PPF refers to the total amount of photons within the PAR range produced by a lighting fixture each second. This is expressed in micromoles per second (μmol/second).

PPFD (Photosynthetic Photon Flux Density):

PPFD is a measurement of usable photons which reaches one square meter of a given surface every second, and is measured in micromoles per square meter per second (μmol/m2/s). Whereas PPF is a measurement of the total amount of photons produced by a light, PPFD is essentially a spot measurement.

Efficacy (Photon Efficacy):

Efficacy is a measurement of how effective a grow light is at converting electrical energy into photosynthetically active radiation. This is calculated by taking the PPF value and dividing it by the measurement of wattage (Joules per second). Therefore, efficacy measures exactly how much usable light a fixture produces every second per watt used. (µmol/J)

Efficacy is not the same as efficiency

White-light LED companies have recently taken to claiming that above all, efficacy is the most important feature of a lighting fixture, some going so far as to boast the efficacy of a single diode, not the entire fixture. They claim a fixture’s spectral quality is secondary to efficacy, and warn against companies that claim their spectrum is specifically tuned for the benefit of plants. However, this is a false assertion and a deliberate misrepresentation of the numbers to mislead consumers.

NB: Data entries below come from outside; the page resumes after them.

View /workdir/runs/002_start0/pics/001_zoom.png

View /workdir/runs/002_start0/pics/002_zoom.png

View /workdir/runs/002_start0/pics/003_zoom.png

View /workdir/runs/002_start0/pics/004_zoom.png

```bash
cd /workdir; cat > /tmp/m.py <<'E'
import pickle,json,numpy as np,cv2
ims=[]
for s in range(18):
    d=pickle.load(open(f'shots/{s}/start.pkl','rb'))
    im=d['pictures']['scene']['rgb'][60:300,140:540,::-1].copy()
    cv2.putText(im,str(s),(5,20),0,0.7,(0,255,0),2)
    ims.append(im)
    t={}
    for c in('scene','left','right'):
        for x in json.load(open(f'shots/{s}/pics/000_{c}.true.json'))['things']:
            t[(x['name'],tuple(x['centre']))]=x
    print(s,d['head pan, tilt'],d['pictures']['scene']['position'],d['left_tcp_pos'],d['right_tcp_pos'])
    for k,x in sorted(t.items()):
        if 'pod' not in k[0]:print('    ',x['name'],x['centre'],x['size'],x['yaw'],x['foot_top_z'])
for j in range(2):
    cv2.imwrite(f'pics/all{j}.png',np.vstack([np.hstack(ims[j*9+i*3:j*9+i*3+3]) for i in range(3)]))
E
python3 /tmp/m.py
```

Efficacy represents a light’s capacity for turning electrical energy into photons, and is merely a measurement of how many photons within the PAR range a fixture emits per second. But since not all light within 400 to 700 nanometers is used by a plant in equal amounts, a light’s spectrum is vital to the growth of plants. It’s become well known that blue light is the most important part of the light spectrum for vegetative growth, while red light is ideal for the flowering cycle. For this reason, reputable LED grow light manufacturers engineer their spectrum to focus on the parts of the spectrum that most benefit plants, not humans.

White-light LEDs produce a large amount of green and yellow light. While these spectrums play a vital role in plant development, they are effective in considerably smaller amounts than red and blue light. Thus the ratio of light spectrum becomes very important. The amount produced by white light LED manufacturers far exceed the amount a plant can actually absorb, and more than 50% of that light is merely reflected from the plant’s surface, increasing the temperature of the grow environment.

White Light LED Spectrum

White Light LED Spectrum

Studies have shown that a low percentage of green light (≤ 24%) actually enhances plant growth, whereas plant growth is inhibited under a higher percentage of green light. Furthermore, green light has been proven to have an antagonistic effect on THC levels. When we look at the above spectrum, we can see that a large percentage of the fixture’s energy is devoted to light within the 500-600nm range. The vast majority of this energy will be wasted, as it will not do much to help with the growth of the plant.

A white-light LED with a great efficacy value can flood a plant with a ton of photons, and the plant will do well enough, however there will be a considerable amount of energy wasted in order to produce that growth. A plant can only absorb so many photons, and they are not absorbed in equal amounts. The vast majority of green and yellow photons will wind up wasted as heat. A fixture with a lower efficacy value and an optimized spectrum with the ideal amount of green and yellow light can provide superior results with considerably less wasted energy.